For me, lots of driving equals lots of thinking. I talk to God, to myself, solve problems in my head, sometimes create problems in my head, and chew on various ideas and thoughts.  There are a few podcasts I enjoy listening to also.  This morning I listened to the For The Church podcast out of Midwestern Seminary.  It was about lessons learned from the collapse of Mars Hill Church.

I’m a mom of teenage boys, a wife, a nurse… I have no theological education.  I only have an associates degree in nursing.  So why listen to a podcast from a seminary?  I find teachings geared toward pastors and teacher and missionaries have much application to me as a mom and wife. In those roles I feel the call on my life to be a disciple-maker.  And as a woman in the Christ’s global and historic church, I feel the need to listen to the leaders in my time and culture in the church.  I listen to know how to pray.  I listen to get sober eyes.  I listen to identify truth and truth-twisting.  I love the church.  I love the people who, like me, peculiarly love the Savior they’ve never seen.  Listening to this podcast today about the fall of Mars Hill Church I took away a couple applications for myself personally.

1) Don’t get fixed on one preacher.  I should take inventory of my habits in listening to preachers.  Am I at church because that preacher is there or because God’s word is being preached?  Does the church have other men besides the lead preacher/teacher who preaches on occasion?  Am I using “celebrity” preachers/teachers as my main “diet” of God’s word, or am I in the word myself, studying what I have heard taught?

2) Read your Bible!
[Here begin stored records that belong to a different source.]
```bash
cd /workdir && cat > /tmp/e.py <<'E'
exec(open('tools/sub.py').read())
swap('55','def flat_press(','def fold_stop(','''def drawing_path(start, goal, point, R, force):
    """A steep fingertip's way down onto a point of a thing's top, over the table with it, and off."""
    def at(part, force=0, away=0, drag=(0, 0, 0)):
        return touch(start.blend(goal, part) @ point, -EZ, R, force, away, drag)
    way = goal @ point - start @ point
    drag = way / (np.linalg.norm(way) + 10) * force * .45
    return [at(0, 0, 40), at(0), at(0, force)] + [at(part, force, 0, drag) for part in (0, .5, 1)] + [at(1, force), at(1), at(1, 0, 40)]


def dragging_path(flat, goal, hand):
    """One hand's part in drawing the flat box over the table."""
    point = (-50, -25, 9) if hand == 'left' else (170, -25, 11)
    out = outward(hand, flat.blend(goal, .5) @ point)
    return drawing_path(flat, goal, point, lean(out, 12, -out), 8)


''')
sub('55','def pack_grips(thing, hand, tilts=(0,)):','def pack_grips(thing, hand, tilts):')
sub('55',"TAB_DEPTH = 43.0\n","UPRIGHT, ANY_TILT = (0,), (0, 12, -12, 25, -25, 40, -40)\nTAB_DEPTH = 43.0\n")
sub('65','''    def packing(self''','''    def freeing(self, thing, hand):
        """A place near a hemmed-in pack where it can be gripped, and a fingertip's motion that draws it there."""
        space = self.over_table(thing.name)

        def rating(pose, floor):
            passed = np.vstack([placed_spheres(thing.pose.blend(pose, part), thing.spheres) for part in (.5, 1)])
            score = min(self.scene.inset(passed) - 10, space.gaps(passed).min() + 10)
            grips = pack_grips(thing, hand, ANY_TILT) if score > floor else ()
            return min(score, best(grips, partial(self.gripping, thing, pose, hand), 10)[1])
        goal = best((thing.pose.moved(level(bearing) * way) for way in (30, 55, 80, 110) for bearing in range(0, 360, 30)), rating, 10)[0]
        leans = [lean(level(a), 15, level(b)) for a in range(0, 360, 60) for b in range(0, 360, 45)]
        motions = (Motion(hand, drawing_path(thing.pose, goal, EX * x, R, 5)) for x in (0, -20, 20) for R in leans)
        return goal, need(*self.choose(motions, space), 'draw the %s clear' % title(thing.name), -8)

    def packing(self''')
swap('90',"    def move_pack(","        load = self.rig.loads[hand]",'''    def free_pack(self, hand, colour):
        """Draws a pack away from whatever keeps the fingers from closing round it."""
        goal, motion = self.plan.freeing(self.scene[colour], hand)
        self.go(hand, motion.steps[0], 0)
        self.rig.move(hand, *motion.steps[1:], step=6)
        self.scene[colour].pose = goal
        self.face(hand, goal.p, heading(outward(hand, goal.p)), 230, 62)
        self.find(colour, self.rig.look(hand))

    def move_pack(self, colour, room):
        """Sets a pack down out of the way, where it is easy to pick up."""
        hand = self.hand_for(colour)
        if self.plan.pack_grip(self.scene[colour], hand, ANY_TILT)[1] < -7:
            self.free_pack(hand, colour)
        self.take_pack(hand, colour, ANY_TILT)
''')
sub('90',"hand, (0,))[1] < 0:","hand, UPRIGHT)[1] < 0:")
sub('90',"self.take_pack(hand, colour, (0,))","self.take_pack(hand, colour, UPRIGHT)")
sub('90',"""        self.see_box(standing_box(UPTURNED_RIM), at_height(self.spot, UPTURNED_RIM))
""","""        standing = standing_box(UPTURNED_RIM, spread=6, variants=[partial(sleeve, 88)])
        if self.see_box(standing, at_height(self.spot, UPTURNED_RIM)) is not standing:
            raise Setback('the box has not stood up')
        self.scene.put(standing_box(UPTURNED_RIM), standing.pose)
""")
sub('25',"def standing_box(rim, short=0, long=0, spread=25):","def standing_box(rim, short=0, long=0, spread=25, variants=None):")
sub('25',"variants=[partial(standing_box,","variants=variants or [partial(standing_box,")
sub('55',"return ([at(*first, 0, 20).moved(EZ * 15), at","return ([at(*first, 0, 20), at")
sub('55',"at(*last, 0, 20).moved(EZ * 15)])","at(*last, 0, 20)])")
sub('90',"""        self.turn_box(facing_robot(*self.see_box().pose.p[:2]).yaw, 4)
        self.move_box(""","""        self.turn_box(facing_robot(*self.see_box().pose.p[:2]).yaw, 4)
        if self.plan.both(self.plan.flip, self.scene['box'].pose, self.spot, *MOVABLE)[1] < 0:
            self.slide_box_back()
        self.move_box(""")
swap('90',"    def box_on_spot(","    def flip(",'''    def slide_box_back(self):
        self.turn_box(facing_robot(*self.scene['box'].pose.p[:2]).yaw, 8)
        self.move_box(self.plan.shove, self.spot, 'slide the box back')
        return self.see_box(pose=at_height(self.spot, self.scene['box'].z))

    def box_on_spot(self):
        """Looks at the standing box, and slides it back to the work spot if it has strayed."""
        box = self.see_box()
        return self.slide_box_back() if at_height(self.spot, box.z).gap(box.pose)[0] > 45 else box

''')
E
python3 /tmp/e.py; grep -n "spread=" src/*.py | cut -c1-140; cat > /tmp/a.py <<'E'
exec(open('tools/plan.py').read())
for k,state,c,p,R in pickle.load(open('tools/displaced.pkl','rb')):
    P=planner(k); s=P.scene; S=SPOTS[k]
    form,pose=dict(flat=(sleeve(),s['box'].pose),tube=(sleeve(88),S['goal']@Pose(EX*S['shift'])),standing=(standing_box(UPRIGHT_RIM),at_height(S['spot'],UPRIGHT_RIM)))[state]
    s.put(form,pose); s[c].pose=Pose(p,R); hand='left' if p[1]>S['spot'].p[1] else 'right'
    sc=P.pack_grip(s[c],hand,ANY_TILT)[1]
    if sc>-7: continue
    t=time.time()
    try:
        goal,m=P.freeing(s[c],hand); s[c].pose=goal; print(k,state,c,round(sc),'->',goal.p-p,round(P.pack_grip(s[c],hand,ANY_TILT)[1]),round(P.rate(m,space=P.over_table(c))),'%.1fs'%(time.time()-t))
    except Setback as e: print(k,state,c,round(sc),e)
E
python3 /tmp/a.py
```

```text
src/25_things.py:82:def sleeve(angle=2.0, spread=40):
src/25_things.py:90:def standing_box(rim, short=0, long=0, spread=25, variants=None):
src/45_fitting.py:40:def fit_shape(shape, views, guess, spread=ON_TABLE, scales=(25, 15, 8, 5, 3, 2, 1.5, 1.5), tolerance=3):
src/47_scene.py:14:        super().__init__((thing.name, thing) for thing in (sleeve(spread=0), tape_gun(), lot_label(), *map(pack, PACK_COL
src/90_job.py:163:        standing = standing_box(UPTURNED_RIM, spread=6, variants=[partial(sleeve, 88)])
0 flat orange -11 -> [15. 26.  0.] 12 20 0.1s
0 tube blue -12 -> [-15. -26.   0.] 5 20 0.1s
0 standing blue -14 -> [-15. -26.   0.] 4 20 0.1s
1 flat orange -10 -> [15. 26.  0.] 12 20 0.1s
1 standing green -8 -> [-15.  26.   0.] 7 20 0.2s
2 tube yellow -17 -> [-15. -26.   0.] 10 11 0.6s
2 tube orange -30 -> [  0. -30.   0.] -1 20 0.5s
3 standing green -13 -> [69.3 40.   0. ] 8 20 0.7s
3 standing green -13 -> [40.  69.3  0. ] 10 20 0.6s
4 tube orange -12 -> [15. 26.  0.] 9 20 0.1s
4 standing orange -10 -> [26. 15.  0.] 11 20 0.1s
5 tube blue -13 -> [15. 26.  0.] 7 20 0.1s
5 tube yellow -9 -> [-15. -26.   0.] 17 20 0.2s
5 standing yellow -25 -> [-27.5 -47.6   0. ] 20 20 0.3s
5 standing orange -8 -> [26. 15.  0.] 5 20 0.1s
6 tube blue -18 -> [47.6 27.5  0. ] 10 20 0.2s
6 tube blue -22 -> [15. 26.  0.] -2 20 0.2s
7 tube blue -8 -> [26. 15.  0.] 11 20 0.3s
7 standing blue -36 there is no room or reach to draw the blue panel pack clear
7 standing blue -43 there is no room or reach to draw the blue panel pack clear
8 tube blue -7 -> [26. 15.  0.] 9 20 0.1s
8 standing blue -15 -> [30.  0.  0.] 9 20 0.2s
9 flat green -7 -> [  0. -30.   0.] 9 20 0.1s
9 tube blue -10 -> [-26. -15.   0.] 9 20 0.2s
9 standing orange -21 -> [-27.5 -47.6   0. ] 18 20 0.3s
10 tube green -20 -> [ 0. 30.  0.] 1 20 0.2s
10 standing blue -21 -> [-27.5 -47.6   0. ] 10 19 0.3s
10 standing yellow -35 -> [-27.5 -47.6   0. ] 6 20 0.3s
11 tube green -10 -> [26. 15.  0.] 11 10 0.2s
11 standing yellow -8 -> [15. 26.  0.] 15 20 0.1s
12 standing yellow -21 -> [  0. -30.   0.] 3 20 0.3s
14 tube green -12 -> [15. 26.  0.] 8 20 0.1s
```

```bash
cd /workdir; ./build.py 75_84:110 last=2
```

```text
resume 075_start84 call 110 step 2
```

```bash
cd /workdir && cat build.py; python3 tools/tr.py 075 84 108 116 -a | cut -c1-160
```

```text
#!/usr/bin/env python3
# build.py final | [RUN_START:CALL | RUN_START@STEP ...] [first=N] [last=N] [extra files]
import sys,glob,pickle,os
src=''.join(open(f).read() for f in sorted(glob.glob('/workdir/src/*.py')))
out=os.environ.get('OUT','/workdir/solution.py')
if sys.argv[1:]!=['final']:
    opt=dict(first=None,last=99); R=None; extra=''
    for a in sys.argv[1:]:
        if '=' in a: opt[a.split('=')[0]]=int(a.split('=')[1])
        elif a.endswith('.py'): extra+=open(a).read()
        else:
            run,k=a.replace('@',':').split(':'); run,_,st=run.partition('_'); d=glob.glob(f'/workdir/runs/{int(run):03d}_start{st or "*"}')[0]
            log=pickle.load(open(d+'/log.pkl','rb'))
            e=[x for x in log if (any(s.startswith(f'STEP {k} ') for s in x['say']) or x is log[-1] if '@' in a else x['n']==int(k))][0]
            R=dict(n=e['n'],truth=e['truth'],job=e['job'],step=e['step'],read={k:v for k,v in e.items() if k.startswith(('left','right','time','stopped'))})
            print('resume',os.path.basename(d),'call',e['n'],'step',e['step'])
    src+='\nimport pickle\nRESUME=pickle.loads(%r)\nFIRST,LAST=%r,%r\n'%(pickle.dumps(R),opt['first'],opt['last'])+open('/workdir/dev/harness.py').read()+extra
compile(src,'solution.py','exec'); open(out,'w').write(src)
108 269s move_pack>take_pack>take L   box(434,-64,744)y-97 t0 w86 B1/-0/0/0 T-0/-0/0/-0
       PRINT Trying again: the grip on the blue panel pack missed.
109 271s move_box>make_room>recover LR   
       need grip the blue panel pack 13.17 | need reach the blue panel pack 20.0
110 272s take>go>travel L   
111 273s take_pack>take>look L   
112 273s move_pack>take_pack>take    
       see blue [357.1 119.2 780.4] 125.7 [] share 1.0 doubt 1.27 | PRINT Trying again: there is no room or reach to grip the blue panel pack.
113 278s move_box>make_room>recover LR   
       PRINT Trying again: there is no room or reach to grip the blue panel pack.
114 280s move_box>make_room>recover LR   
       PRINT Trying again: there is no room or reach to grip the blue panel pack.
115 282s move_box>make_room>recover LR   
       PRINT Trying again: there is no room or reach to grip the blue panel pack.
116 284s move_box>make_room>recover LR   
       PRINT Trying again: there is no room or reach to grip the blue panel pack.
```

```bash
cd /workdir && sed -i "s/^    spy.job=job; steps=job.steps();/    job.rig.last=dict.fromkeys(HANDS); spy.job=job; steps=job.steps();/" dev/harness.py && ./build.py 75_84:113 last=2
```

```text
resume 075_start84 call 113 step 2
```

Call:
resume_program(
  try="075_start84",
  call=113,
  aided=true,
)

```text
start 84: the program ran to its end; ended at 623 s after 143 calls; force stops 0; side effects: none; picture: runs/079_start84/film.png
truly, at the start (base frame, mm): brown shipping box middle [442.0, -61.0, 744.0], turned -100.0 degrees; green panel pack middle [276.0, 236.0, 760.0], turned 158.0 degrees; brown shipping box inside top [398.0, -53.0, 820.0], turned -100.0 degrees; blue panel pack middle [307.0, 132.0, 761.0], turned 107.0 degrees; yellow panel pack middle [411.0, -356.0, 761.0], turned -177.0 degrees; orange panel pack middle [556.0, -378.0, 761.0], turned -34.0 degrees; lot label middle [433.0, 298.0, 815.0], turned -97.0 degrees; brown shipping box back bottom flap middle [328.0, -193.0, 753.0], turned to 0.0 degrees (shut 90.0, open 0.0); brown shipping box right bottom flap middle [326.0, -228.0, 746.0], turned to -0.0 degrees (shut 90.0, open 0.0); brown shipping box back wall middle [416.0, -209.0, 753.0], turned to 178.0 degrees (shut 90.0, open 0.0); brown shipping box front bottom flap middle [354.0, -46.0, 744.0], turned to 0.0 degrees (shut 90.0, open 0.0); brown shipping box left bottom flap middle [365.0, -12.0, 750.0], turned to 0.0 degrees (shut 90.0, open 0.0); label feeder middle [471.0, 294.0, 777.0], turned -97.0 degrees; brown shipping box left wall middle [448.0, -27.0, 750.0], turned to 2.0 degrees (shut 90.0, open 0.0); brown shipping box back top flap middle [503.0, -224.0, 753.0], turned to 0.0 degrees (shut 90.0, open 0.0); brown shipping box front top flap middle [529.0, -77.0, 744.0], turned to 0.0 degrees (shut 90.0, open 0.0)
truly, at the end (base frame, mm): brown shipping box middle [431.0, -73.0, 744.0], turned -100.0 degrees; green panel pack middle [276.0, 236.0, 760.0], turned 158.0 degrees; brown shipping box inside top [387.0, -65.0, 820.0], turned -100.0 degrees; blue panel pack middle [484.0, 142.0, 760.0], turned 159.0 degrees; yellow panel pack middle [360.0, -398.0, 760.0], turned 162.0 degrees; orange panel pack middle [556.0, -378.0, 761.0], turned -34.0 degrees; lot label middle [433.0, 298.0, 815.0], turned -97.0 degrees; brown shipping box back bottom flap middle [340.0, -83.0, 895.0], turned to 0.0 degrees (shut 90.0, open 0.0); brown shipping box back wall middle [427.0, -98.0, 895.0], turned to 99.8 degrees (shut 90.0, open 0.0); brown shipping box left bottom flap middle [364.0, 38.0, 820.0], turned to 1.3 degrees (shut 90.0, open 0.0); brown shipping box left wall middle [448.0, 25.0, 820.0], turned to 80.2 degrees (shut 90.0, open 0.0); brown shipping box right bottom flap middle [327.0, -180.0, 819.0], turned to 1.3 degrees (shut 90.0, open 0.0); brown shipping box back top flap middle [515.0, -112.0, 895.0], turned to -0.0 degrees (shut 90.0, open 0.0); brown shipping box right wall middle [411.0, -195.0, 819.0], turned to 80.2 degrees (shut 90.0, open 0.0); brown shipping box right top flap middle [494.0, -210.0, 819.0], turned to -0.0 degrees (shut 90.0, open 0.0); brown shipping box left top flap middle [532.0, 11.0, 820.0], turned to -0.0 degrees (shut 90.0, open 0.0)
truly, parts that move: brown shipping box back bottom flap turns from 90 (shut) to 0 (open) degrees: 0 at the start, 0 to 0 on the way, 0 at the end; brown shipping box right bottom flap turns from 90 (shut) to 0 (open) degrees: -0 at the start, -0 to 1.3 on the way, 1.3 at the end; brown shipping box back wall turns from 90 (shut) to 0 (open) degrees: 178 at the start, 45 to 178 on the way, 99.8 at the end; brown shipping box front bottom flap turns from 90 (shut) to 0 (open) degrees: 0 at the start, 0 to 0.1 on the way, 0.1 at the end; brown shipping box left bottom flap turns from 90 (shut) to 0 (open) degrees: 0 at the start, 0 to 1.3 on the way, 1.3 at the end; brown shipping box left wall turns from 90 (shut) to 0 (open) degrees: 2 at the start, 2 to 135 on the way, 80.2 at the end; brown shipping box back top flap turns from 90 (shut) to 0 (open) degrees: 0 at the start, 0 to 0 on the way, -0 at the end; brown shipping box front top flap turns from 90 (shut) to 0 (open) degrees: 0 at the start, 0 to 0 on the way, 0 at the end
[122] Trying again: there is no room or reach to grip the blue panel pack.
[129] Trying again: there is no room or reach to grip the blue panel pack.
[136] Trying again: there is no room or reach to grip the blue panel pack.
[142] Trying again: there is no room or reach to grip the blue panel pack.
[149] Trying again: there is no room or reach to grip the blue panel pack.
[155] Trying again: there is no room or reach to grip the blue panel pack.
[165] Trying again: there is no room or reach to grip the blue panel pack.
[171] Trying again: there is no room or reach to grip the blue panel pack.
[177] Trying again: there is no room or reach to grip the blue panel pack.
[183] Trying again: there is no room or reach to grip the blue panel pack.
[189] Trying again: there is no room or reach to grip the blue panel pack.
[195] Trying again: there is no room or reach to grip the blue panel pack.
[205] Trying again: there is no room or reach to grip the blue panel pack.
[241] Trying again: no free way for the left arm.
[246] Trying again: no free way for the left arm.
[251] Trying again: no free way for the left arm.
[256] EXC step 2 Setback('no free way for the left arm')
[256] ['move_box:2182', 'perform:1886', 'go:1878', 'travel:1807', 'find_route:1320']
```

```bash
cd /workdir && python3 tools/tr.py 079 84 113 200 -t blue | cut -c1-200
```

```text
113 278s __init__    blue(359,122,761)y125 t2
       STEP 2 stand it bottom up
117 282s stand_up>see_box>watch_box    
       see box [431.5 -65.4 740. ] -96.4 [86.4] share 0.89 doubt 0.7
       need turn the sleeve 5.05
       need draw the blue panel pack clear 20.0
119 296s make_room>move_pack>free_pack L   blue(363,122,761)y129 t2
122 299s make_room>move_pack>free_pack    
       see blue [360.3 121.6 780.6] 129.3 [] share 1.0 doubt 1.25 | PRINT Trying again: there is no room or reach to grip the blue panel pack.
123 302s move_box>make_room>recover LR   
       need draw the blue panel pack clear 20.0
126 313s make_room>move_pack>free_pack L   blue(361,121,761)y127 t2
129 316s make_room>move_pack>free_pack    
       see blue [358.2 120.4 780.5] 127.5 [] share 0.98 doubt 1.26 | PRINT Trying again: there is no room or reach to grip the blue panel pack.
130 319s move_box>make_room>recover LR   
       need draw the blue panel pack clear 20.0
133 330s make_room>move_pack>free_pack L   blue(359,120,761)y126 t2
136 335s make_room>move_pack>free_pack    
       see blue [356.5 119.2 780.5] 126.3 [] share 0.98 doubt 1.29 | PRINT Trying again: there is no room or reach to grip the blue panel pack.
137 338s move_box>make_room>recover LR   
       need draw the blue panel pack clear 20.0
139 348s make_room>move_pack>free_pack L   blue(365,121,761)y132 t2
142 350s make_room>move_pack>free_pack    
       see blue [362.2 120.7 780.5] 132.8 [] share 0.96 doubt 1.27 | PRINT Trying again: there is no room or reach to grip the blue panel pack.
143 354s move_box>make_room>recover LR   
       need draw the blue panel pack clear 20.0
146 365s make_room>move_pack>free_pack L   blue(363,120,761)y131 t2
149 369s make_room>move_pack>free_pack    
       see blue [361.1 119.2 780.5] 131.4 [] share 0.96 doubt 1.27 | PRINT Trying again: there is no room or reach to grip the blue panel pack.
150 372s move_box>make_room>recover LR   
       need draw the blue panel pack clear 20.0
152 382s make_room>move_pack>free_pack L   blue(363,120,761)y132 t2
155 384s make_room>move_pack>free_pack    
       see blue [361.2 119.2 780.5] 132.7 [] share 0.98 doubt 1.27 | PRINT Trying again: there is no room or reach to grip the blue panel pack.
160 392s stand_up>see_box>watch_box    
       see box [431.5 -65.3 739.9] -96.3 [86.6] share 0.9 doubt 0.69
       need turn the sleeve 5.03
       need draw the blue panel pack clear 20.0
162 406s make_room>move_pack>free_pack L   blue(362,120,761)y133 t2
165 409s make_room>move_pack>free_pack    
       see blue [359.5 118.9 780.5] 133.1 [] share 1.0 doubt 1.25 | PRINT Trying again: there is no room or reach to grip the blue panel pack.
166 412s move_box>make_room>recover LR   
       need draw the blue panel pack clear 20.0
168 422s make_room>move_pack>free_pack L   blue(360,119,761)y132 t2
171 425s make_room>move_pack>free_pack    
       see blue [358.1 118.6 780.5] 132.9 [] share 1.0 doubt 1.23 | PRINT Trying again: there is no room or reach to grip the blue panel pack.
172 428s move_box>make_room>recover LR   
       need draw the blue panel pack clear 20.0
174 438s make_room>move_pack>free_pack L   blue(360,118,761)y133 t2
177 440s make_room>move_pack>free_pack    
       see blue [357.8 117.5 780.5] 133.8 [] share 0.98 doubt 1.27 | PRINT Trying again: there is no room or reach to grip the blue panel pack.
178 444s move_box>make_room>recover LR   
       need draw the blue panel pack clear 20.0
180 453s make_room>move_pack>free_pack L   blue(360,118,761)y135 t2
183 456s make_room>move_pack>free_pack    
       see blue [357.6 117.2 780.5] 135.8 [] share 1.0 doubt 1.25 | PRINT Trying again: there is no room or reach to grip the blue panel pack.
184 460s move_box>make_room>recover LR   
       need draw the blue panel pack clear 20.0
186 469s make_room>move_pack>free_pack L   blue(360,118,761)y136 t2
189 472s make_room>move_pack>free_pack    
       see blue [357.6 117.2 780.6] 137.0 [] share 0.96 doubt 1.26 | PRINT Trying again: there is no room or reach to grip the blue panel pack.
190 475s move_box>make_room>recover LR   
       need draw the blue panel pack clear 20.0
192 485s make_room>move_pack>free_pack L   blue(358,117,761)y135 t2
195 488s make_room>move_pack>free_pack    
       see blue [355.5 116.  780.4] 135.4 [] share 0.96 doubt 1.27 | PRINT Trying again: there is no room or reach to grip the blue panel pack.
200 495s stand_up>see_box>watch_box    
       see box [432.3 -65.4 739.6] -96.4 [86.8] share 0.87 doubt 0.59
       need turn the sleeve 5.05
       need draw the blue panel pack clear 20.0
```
Often!  The way God works in my life when the preacher preaches is something special.  Faith does come by hearing and often that hearing is through the preaching of the word of God. But it’s the word, not the preacher that I need.  If I don’t know how to get to the word myself and how to digest it and apply it to my life I’ll be immature and dependent on a preacher… which is dangerous.

3) Even when things don’t go the way we want in church, it’s still God’s church.  He is working all things for good for those who love him… to conform us to the image of his Son.  Even the falling apart of a huge church like Mars Hill is under his sovereign design for the good of his people and for his glory.   My own experience in loosing a church I loved (which was not due to the same issues as Mars Hill) was hard.  But through it, God has refined my faith and has caused me to see the church world-wide and local in her many branches as a beautiful work of Christ in which I too am a part.  No one preacher or teacher or even denomination should be how I identify with Christ’s church. Paul corrected people in the Corinthian church for saying they followed Apollos, or Cephas, or Paul.  I take the warning.  I don’t follow any pastor or teacher.  I am Christ’s and he is mine.  The pastor functions in his role in the body.  I function in mine.  And we both worship the same Lord.

I’m looking forward to getting to know the people at Valley Life Surprise.  I love the preaching of the word that happens there and the gospel centrality of everything I hear. But I pray Jesus always captivates me… no man.  No preacher.  And I pray I can be even a tiny part in building up His church here in Surprise, AZ.